Segundo a sindicância, Neves atendeu a um pedido do relator da PEC que tratava sobre o voto impresso. O delegado Daniel Carvalho Brasil, chefe do setor de inteligência policial, pontuou que, na investigação, não havia nenhum tipo de determinação de sigilo dos autos, tanto por decisão do delegado ou em virtude de alguma decisão judicial. A avaliação, porém, não responde sobre o que foi feito com o inquérito após ter sido entregue a Barros.
Para Boris Casoy, é "difícil fazer uma análise de caráter político e econômico" da atuação policial e, embora a PF seja um órgão do Executivo, a instituição costuma ter um sentido de "vida própria" em seus trabalhos.
"A gente vê que existem interesses conflitantes dentro da Polícia Federal brasileira, que é considerada uma polícia de bom nível. São interpretações diferentes de uma legislação, que deveria ser muito mais clara", destacou.
Na opinião do comentarista, a questão sobre o inquérito do ataque hacker junta nomes importantes da política brasileira, como o presidente Jair Bolsonaro (PL) e o ministro do Supremo Tribunal Federal Alexandre de Moraes, "formando um nó" e causando uma briga entre as duas partes. "É uma coisa complicada, produto de uma legislação complicada."
Qualificando a tensão entre Bolsonaro e Moraes como infantil, Casoy afirmou que a discussão não deveria envolver o país, "principalmente em meio às crises sanitária e econômica".
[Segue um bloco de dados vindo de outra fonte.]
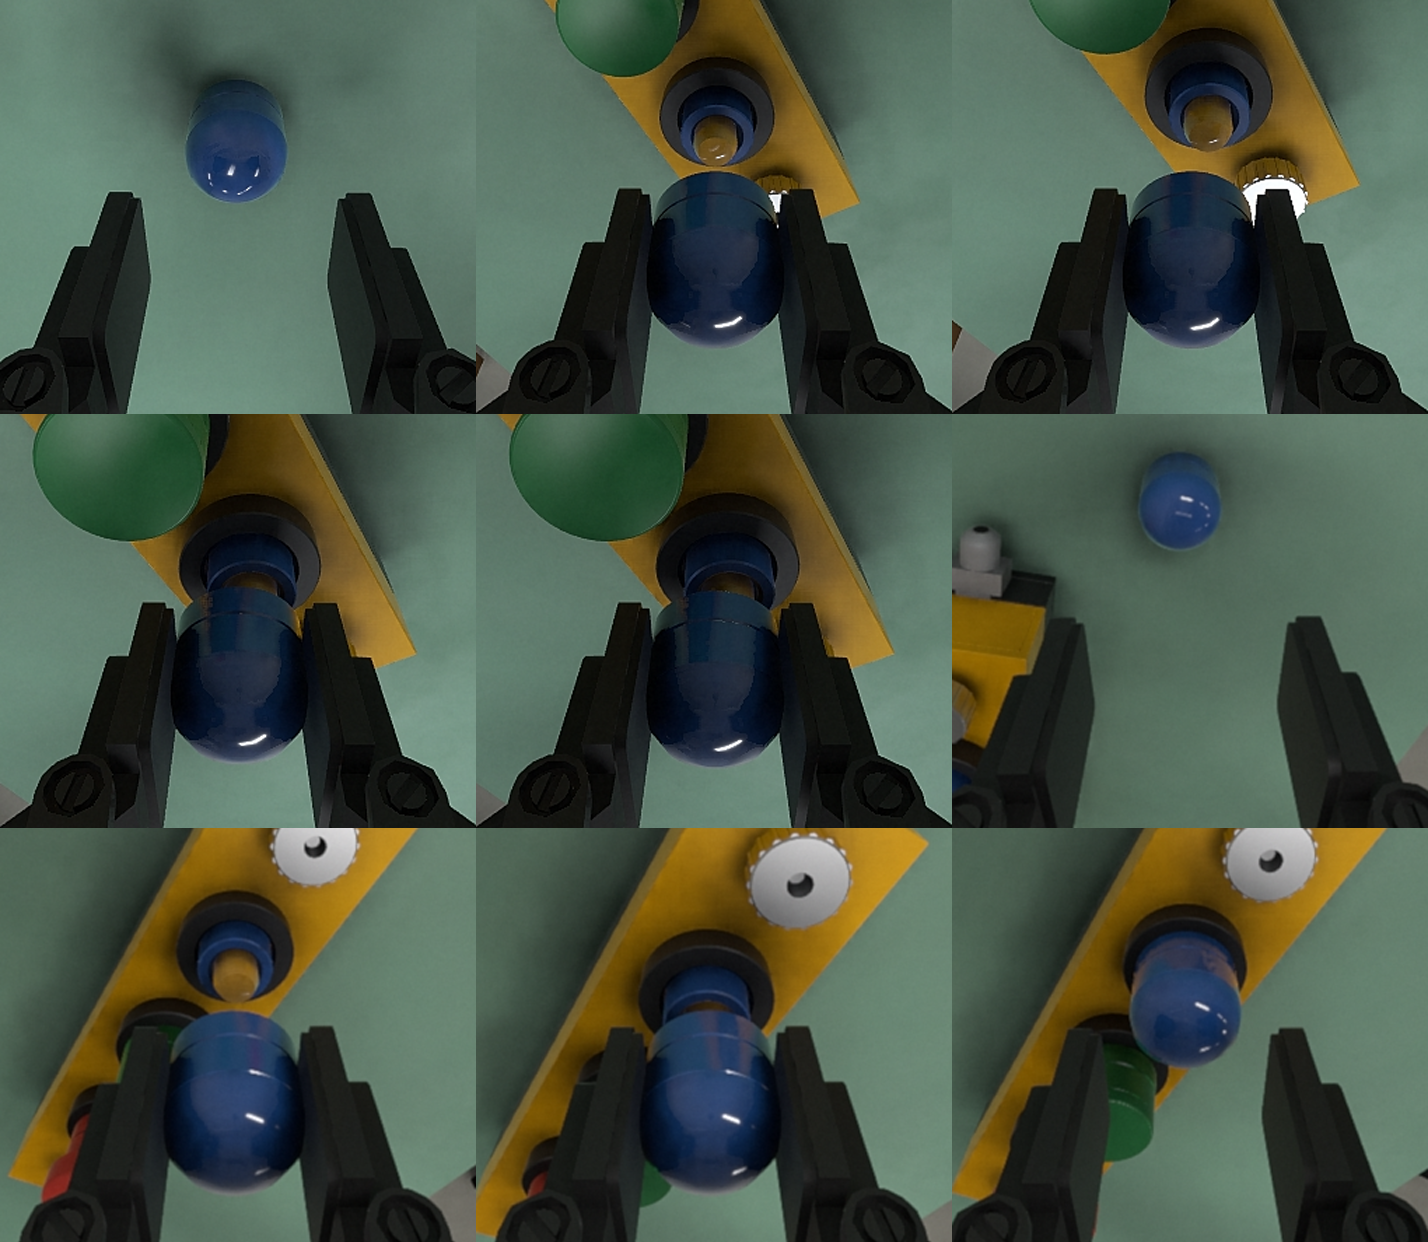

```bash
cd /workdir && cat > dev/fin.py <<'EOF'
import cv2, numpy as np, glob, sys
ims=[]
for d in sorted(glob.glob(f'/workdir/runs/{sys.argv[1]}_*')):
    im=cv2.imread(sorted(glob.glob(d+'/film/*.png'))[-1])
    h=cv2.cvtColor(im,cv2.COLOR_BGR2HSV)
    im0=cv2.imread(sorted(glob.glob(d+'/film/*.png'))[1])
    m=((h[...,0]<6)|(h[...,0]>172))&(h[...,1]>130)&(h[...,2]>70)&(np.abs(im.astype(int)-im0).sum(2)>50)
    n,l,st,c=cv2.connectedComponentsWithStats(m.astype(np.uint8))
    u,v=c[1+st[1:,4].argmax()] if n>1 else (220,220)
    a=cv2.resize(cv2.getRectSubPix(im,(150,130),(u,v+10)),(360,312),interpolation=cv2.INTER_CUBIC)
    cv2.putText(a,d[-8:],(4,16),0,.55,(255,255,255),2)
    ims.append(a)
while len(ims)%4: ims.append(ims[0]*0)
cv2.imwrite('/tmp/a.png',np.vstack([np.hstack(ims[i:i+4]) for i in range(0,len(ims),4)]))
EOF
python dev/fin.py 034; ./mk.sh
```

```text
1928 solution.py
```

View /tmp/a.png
"A Polícia deveria caminhar em estradas mais retas. É para apurar se houve crime, mas não acabar sendo espelho de brigas infantis, porque não tem nada a ver com os interesses da população brasileira", concluiu.
Risco de alta da inflação
O Comitê de Política Monetária (Copom) do Banco Central (BC) optou por não sinalizar de quanto deverá ser a próxima alta da taxa básica de juros, a Selic.
A informação está na ata da última reunião do comitê, quando foi anunciado o aumento de 1,5 ponto percentual na Selic, que chegou a 10,75% ao ano.
Segundo o BC, a decisão é por conta das incertezas quanto aos preços de ativos e commodities.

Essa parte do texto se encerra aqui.